Dabei konzentriert sich Zinshtein nicht nur auf das evangelikale „Fußvolk“. Auch ein Mitglied aus dem evangelikalen Beratergremium von Präsident Donald Trump kommt zu Wort. Johnnie Moore sagt in die Kamera: Kurz nach Amtsantritt sei die Trump-Regierung auf christliche Gruppen zugekommen und habe um die Einsetzung des Gremiums gebeten.
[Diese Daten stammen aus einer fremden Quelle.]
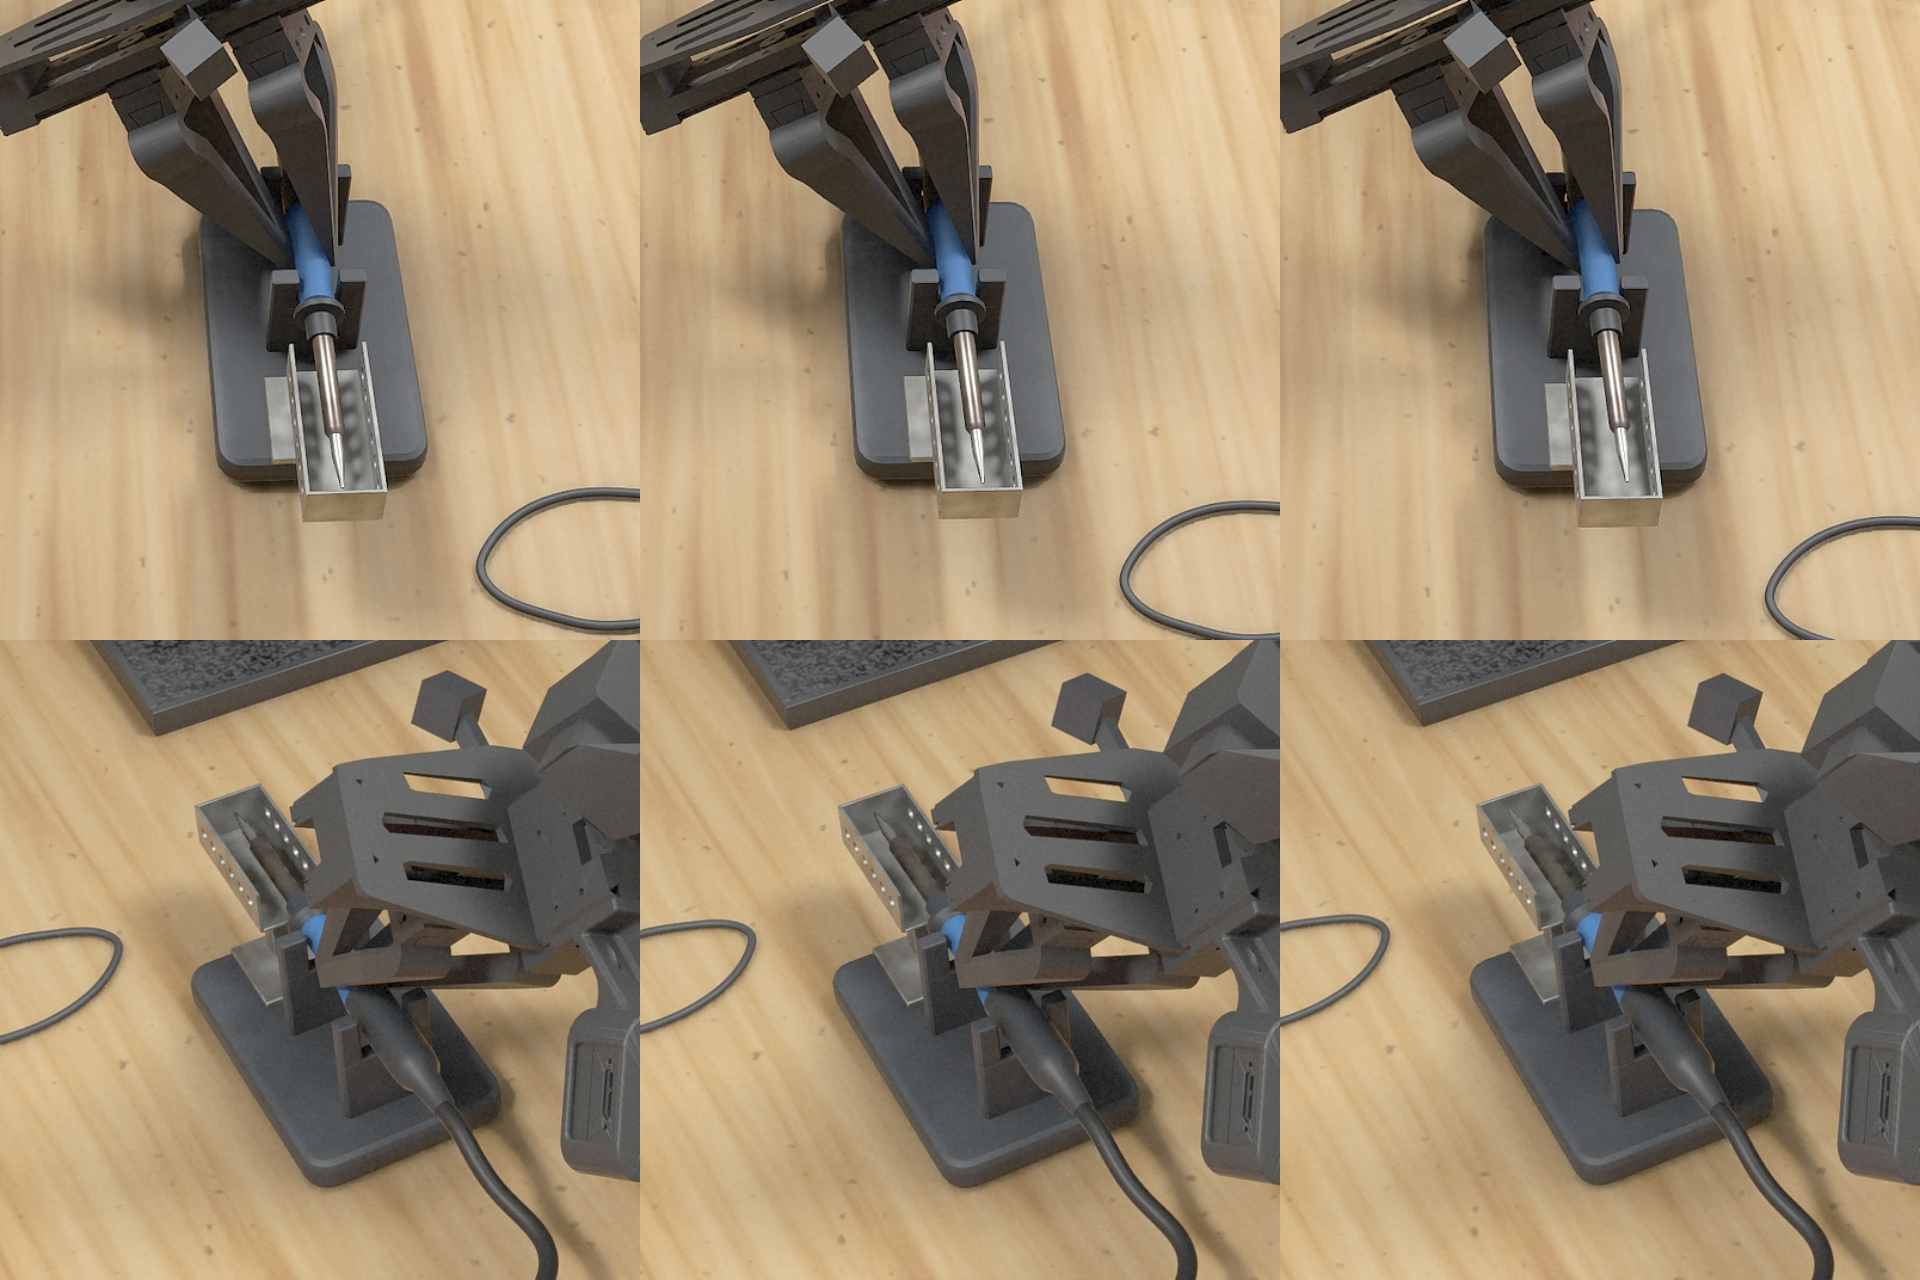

„Von jetzt auf gleich konnten ich und zwei Dutzend weitere Christen uns direkt ans Weiße Haus wenden“, sagt Moore. Sie hätten zunächst zwei Forderungen gehabt: Strengere Abtreibungsgesetze und die Verlegung der US-Botschaft nach Jerusalem. Trump habe ihre Wünsche erfüllt. Auch den „Deal des Jahrhunderts“ hätten die Evangelikalen mit ausgearbeitet. Moore erinnert zudem daran, dass die USA mit Mike Pence einen evangelikalen Vizepräsidenten und mit Mike Pompeo einen evangelikalen Außenminister hätten.
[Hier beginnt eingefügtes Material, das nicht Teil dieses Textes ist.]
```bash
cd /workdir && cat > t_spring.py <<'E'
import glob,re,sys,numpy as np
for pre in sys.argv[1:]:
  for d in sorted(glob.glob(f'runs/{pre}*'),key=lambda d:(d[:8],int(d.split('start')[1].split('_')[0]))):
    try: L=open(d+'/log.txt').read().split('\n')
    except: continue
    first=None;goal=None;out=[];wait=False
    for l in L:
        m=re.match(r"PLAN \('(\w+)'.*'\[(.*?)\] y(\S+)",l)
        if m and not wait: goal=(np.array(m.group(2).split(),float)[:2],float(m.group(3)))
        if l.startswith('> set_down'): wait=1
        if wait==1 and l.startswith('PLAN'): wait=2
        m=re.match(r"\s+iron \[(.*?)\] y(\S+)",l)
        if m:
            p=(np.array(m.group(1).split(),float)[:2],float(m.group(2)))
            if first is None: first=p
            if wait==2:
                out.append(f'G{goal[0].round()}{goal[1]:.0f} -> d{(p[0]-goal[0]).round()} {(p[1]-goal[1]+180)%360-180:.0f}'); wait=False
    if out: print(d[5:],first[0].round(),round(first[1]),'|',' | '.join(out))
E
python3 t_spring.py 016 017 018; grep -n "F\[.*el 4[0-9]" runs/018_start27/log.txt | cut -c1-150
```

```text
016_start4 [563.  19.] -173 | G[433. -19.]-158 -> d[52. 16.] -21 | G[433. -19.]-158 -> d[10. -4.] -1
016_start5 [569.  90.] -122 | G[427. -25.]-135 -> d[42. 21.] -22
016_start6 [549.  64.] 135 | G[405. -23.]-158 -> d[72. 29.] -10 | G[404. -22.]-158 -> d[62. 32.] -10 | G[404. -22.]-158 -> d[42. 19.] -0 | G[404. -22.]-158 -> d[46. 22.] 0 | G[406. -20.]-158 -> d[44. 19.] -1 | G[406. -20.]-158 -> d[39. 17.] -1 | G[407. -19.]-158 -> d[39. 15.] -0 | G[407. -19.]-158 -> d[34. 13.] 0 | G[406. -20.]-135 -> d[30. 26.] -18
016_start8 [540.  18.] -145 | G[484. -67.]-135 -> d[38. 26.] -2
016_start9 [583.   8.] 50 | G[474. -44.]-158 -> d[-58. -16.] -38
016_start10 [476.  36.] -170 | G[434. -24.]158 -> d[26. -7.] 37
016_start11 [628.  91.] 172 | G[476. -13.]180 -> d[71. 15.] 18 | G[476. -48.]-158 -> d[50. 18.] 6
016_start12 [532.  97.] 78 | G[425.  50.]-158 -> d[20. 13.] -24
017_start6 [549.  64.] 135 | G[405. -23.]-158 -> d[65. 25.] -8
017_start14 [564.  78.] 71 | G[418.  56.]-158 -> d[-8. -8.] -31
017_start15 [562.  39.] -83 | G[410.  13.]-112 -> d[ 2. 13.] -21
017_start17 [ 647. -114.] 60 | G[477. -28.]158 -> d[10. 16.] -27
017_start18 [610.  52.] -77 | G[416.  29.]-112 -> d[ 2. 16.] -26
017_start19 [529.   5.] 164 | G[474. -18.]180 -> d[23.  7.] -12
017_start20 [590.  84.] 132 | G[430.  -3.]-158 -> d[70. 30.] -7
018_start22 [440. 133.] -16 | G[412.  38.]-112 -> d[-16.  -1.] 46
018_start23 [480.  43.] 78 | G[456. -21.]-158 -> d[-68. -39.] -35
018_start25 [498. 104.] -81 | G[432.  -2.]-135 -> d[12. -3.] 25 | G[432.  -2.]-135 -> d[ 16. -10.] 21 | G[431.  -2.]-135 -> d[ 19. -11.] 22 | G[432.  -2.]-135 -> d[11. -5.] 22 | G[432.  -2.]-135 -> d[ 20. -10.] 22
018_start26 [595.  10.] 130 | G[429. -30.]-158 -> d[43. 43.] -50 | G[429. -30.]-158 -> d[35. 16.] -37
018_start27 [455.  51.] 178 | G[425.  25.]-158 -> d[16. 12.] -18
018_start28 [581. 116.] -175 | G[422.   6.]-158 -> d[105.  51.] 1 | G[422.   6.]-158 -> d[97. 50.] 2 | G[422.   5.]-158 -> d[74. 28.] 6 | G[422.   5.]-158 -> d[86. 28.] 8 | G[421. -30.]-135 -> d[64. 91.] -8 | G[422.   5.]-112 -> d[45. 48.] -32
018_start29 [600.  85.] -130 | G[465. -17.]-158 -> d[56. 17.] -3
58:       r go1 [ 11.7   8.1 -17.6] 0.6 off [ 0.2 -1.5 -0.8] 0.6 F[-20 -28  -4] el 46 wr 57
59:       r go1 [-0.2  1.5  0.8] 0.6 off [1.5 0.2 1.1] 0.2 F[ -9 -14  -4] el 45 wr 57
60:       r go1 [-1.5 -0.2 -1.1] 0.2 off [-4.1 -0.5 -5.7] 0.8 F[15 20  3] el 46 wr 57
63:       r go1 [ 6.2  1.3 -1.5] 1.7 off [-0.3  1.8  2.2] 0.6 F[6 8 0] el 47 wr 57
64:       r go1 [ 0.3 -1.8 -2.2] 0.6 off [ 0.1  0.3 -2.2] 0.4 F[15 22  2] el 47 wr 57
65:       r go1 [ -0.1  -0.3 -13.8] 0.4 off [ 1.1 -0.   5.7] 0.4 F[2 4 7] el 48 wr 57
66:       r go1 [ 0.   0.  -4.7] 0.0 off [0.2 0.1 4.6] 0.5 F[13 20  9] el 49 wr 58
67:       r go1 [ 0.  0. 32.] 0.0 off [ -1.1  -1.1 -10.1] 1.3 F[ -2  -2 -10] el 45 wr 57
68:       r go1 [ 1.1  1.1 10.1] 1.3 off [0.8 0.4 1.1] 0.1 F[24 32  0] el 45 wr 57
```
Doch der Film will klarmachen: Die führen dabei nichts Gutes im Schilde. Immer wieder werden Ausschnitte aus Predigten gezeigt, die von der großen „Schlacht von Armageddon“ sprechen. Pastor William Bingham droht vor laufender Kamera vor der „Großen Drangsal“: Nach der Entrückung der Christen würden schwere Zeiten für Israel anbrechen. Am Ende würden sich „alle Nationen zum Krieg gegen Israel“ versammeln. Ein Jude kommentiert in dem Film, Christen glaubten, dass in der Apokalypse zwei Drittel aller Juden umkämen und der verbleibende Rest zum Christentum konvertieren müsse.

Düstere Visionen

Die Partnerschaft zwischen evangelikalen Christen und Israel sei auf beiden Seiten unehrlich – so könnte man es dem Film entnehmen. Rechtsgerichtete Israelis wie Premier Benjamin Netanjahu und Siedlerführer wie Jossi Dagan nutzen die Christen als nützliche Idioten: Sie reden mit ihnen ein bisschen über die Bibel, tragen am besten einen Vers auf Hebräisch vor, und schon geben ihnen US-Senatoren und -Minister alles, was sie wollen.
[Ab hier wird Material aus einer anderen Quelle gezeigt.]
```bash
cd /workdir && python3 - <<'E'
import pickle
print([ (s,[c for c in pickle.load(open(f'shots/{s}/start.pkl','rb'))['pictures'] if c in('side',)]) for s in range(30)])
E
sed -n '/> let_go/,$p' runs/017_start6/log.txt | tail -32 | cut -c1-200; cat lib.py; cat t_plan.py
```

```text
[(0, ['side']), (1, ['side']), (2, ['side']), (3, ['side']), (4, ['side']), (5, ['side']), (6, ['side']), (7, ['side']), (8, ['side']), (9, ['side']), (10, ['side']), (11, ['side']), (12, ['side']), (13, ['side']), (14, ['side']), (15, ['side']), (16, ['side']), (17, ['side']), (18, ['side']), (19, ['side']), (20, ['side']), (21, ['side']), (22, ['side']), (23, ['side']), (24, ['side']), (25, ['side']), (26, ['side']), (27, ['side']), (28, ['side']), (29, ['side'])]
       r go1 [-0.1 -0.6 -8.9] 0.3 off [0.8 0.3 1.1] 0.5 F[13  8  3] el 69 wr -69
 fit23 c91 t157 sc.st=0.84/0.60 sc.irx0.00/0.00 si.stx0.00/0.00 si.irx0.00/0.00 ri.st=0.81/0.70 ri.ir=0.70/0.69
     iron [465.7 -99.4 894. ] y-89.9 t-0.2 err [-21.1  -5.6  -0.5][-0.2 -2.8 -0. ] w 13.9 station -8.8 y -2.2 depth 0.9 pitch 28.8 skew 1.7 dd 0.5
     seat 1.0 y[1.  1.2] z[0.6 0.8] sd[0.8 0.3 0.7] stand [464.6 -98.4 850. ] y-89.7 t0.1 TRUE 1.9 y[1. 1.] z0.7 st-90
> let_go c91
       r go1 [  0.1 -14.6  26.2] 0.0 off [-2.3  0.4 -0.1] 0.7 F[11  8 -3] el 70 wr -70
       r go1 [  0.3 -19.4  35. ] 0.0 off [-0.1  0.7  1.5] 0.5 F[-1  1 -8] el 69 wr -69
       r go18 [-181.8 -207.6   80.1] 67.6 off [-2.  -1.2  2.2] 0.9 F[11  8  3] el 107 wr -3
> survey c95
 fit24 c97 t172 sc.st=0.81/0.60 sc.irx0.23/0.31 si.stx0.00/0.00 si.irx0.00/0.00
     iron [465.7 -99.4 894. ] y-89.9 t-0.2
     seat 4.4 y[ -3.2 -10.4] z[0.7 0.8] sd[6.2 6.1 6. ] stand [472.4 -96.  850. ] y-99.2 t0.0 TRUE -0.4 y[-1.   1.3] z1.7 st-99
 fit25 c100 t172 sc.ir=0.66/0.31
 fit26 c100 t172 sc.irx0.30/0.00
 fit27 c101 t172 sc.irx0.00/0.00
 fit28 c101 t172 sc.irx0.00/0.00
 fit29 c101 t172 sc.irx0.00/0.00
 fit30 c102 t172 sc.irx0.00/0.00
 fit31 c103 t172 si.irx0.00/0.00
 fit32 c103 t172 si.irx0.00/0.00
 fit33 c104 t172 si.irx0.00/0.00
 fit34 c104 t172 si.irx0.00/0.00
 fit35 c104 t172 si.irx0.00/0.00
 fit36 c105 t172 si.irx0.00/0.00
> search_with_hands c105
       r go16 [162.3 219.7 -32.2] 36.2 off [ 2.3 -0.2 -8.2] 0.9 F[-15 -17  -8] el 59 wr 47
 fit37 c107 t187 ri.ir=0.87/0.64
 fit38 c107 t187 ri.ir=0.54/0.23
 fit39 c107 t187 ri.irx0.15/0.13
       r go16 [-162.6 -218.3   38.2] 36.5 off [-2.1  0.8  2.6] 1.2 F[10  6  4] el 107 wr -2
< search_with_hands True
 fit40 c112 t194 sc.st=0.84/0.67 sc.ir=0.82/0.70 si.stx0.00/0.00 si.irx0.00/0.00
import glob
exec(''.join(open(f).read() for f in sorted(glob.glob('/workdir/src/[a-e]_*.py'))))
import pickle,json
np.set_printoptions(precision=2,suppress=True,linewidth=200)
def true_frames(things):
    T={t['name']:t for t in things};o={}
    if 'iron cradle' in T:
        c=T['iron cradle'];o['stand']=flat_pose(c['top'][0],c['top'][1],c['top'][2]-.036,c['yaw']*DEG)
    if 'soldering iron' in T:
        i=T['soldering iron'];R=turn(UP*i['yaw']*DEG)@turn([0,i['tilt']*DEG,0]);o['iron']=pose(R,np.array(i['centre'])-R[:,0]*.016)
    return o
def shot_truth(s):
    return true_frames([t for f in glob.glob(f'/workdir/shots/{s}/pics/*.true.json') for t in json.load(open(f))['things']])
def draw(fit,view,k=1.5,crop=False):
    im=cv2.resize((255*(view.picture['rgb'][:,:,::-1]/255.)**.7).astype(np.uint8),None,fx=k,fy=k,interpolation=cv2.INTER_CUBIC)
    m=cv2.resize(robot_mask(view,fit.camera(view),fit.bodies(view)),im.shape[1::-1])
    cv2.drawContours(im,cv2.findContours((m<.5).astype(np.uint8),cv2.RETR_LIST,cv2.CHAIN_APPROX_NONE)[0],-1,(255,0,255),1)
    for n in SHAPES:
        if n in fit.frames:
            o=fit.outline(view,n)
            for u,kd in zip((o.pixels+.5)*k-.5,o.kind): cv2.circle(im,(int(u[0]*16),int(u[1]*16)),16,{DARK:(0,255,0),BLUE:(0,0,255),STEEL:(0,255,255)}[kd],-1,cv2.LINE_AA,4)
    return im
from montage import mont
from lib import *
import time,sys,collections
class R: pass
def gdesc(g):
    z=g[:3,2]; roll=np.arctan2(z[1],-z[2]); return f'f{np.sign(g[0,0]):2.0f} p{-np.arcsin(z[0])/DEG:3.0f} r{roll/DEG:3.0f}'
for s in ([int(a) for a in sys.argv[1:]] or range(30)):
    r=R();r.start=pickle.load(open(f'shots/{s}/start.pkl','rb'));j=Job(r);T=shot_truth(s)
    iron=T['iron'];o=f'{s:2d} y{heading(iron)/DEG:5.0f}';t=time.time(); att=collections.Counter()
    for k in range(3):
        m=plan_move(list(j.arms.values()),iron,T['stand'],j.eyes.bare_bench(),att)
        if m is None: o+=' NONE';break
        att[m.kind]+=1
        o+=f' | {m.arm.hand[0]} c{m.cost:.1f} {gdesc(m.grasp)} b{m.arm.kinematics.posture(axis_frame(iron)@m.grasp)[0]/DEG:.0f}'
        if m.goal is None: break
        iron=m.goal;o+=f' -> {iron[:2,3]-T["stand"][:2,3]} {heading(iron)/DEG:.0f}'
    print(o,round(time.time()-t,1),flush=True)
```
Die Christen wiederum benutzten Israel, um die Apokalypse in Gang zu setzen: Damit Jesus aus dem Himmel steigt, müssen die Juden in ihr biblisches Land zurückkehren, also auch nach Judäa und Samaria. Doch in Wirklichkeit sei das antisemitisch, weil die Christen glauben würden, dass die Juden in einem apokalyptischen Krieg vernichtet oder zwangskonvertiert werden. Die Christen wünschten sich geradezu den totalen Krieg zwischen Israel und seinen Nachbarn.

Ein Zerrbild

Sicherlich stimmt es, dass viele Evangelikale Israel unterstützen, um die endzeitlichen Entwicklungen zu beschleunigen. Weil sie glauben, dass am Ende all dessen Jesus wiederkommen und Frieden herstellen wird. Ja, viel zu oft wäre dabei mehr Reflexion und weniger Fanatismus wünschenswert.

Doch es so darzustellen, als warteten „die Evangelikalen“ auf die Endzeit, damit die Juden in der Drangsalszeit abgeschlachtet werden, spielt sehr perfide mit den Ängsten der jüdischen Zuschauerschaft. Dass zwei Drittel der Bewohner Israels umkommen würden, steht im Buch Sacharja, also in der Hebräischen Bibel. Und der christliche Teil der Heiligen Schrift spricht nirgends von „Zwangskonvertierung“. Der Apostel Paulus schreibt lediglich, dass am Ende „ganz Israel gerettet“ werde – das klingt nicht sehr bedrohlich.

Das alles lässt zudem außer Acht, dass die Solidarität vieler Christen zu Israel auch eine moralische ist. Seit seiner Geburt sieht sich der jüdische Staat Vernichtungsdrohungen ausgesetzt. Die Vereinten Nationen verurteilen kein anderes Land so oft und einseitig wie Israel. Dabei ist es die einzige Demokratie im Nahen Osten. Juden wie Araber genießen gleichsam Rechte und Freiheiten, von denen die Bürger umliegender Länder nur träumen können.

Und ja, die Rückkehr eines Volks aus 2.000 Jahren Exil in sein Heimatland ist einzigartig in der Geschichte. Die Propheten in der Bibel haben es dennoch vorausgesagt. Klingt das nicht irgendwie schon verdächtig nach einem Wunder?